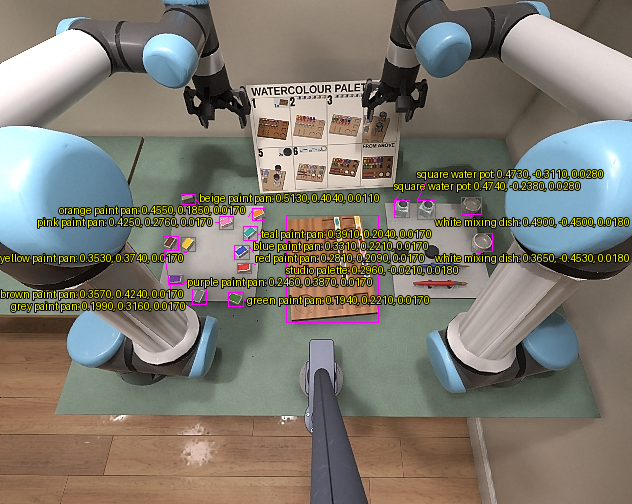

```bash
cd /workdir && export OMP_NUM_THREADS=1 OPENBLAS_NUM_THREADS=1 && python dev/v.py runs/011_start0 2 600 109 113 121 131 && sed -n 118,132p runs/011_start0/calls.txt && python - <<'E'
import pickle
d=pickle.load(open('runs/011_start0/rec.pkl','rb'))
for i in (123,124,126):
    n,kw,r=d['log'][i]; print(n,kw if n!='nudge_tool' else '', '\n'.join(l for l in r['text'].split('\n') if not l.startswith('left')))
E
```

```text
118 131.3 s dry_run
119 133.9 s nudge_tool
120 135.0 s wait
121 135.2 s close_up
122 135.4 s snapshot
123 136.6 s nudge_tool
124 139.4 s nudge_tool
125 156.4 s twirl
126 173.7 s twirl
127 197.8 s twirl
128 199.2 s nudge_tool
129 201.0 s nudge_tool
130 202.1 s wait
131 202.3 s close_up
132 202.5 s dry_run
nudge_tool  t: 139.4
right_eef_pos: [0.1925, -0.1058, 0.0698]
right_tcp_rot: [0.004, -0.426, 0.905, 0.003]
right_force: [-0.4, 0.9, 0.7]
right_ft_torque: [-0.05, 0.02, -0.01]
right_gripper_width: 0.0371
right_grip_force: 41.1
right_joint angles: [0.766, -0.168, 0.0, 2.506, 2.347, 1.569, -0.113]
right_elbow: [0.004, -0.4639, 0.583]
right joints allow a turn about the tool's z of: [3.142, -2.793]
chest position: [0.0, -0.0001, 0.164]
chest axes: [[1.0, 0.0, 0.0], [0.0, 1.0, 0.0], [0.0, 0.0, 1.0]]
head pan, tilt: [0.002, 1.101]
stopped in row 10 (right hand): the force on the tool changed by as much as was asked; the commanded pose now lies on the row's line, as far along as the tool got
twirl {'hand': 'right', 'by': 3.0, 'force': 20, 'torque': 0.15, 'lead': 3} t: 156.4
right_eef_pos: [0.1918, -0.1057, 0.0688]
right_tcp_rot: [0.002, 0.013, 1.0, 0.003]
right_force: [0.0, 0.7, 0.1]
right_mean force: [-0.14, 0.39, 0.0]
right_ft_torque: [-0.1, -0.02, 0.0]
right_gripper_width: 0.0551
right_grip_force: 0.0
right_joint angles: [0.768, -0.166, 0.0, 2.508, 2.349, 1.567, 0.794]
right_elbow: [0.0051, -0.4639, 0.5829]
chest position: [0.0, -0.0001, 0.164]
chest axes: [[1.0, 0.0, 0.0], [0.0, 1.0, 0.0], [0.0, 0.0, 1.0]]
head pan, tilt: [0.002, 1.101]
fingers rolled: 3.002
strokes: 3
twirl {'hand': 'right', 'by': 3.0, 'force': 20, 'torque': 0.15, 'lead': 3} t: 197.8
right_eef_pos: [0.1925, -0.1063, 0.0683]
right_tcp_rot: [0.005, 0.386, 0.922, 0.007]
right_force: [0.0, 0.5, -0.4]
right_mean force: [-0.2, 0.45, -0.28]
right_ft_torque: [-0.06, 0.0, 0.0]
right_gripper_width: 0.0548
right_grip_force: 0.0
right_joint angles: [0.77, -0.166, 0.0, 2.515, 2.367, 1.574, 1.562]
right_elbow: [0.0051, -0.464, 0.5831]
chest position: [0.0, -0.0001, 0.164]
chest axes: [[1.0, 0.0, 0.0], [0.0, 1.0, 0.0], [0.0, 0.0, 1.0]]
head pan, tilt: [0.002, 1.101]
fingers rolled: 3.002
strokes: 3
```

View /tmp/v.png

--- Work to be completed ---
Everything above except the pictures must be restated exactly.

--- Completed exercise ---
```bash
cd /workdir && export OMP_NUM_THREADS=1 OPENBLAS_NUM_THREADS=1 && python dev/v.py runs/011_start0 2 600 109 113 121 131 && sed -n 118,132p runs/011_start0/calls.txt && python - <<'E'
import pickle
d=pickle.load(open('runs/011_start0/rec.pkl','rb'))
for i in (123,124,126):
    n,kw,r=d['log'][i]; print(n,kw if n!='nudge_tool' else '', '\n'.join(l for l in r['text'].split('\n') if not l.startswith('left')))
E
```

```text
118 131.3 s dry_run
119 133.9 s nudge_tool
120 135.0 s wait
121 135.2 s close_up
122 135.4 s snapshot
123 136.6 s nudge_tool
124 139.4 s nudge_tool
125 156.4 s twirl
126 173.7 s twirl
127 197.8 s twirl
128 199.2 s nudge_tool
129 201.0 s nudge_tool
130 202.1 s wait
131 202.3 s close_up
132 202.5 s dry_run
nudge_tool  t: 139.4
right_eef_pos: [0.1925, -0.1058, 0.0698]
right_tcp_rot: [0.004, -0.426, 0.905, 0.003]
right_force: [-0.4, 0.9, 0.7]
right_ft_torque: [-0.05, 0.02, -0.01]
right_gripper_width: 0.0371
right_grip_force: 41.1
right_joint angles: [0.766, -0.168, 0.0, 2.506, 2.347, 1.569, -0.113]
right_elbow: [0.004, -0.4639, 0.583]
right joints allow a turn about the tool's z of: [3.142, -2.793]
chest position: [0.0, -0.0001, 0.164]
chest axes: [[1.0, 0.0, 0.0], [0.0, 1.0, 0.0], [0.0, 0.0, 1.0]]
head pan, tilt: [0.002, 1.101]
stopped in row 10 (right hand): the force on the tool changed by as much as was asked; the commanded pose now lies on the row's line, as far along as the tool got
twirl {'hand': 'right', 'by': 3.0, 'force': 20, 'torque': 0.15, 'lead': 3} t: 156.4
right_eef_pos: [0.1918, -0.1057, 0.0688]
right_tcp_rot: [0.002, 0.013, 1.0, 0.003]
right_force: [0.0, 0.7, 0.1]
right_mean force: [-0.14, 0.39, 0.0]
right_ft_torque: [-0.1, -0.02, 0.0]
right_gripper_width: 0.0551
right_grip_force: 0.0
right_joint angles: [0.768, -0.166, 0.0, 2.508, 2.349, 1.567, 0.794]
right_elbow: [0.0051, -0.4639, 0.5829]
chest position: [0.0, -0.0001, 0.164]
chest axes: [[1.0, 0.0, 0.0], [0.0, 1.0, 0.0], [0.0, 0.0, 1.0]]
head pan, tilt: [0.002, 1.101]
fingers rolled: 3.002
strokes: 3
twirl {'hand': 'right', 'by': 3.0, 'force': 20, 'torque': 0.15, 'lead': 3} t: 197.8
right_eef_pos: [0.1925, -0.1063, 0.0683]
right_tcp_rot: [0.005, 0.386, 0.922, 0.007]
right_force: [0.0, 0.5, -0.4]
right_mean force: [-0.2, 0.45, -0.28]
right_ft_torque: [-0.06, 0.0, 0.0]
right_gripper_width: 0.0548
right_grip_force: 0.0
right_joint angles: [0.77, -0.166, 0.0, 2.515, 2.367, 1.574, 1.562]
right_elbow: [0.0051, -0.464, 0.5831]
chest position: [0.0, -0.0001, 0.164]
chest axes: [[1.0, 0.0, 0.0], [0.0, 1.0, 0.0], [0.0, 0.0, 1.0]]
head pan, tilt: [0.002, 1.101]
fingers rolled: 3.002
strokes: 3
```

View /tmp/v.png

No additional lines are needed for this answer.